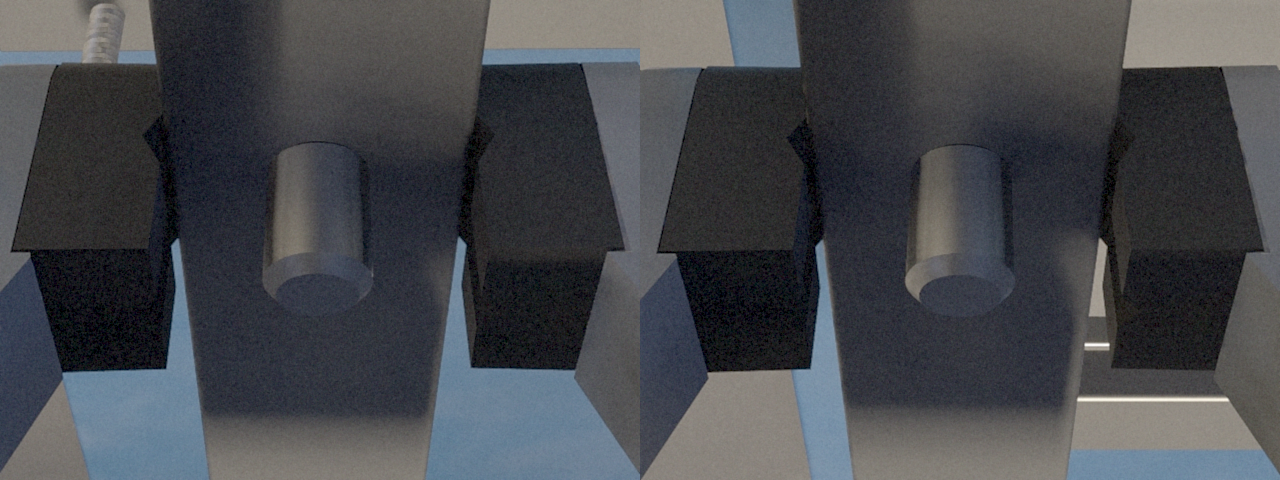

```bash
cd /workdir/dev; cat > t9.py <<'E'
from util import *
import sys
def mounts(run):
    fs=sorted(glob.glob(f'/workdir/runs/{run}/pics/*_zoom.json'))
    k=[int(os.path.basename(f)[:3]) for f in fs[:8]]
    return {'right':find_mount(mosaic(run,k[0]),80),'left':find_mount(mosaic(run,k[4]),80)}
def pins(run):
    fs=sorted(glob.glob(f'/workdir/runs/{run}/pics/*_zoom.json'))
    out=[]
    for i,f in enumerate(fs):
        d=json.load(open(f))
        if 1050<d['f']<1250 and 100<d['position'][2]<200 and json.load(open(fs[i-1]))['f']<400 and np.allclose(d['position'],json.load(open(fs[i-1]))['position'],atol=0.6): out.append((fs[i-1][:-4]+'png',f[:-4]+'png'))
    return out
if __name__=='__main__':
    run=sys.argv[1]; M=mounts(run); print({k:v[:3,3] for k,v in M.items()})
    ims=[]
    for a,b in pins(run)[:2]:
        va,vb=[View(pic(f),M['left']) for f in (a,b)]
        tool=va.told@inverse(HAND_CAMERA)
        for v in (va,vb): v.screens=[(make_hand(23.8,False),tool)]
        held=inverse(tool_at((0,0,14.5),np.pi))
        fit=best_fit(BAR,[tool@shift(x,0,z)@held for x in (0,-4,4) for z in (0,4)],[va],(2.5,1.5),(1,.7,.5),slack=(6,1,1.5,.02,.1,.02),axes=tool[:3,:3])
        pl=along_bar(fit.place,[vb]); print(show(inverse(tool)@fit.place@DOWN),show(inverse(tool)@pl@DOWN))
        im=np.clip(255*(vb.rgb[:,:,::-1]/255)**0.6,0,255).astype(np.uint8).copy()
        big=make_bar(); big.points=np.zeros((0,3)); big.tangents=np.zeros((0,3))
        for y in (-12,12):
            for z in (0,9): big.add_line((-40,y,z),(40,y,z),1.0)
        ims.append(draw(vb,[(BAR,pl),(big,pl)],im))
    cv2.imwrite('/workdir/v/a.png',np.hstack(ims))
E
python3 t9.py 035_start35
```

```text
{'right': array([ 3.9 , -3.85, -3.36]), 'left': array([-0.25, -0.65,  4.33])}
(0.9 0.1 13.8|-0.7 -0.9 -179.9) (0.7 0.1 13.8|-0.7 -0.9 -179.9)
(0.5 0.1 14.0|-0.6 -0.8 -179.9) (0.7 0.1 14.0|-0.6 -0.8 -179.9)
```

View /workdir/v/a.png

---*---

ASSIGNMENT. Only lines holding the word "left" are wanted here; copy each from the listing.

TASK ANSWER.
    return {'right':find_mount(mosaic(run,k[0]),80),'left':find_mount(mosaic(run,k[4]),80)}
        va,vb=[View(pic(f),M['left']) for f in (a,b)]
{'right': array([ 3.9 , -3.85, -3.36]), 'left': array([-0.25, -0.65,  4.33])}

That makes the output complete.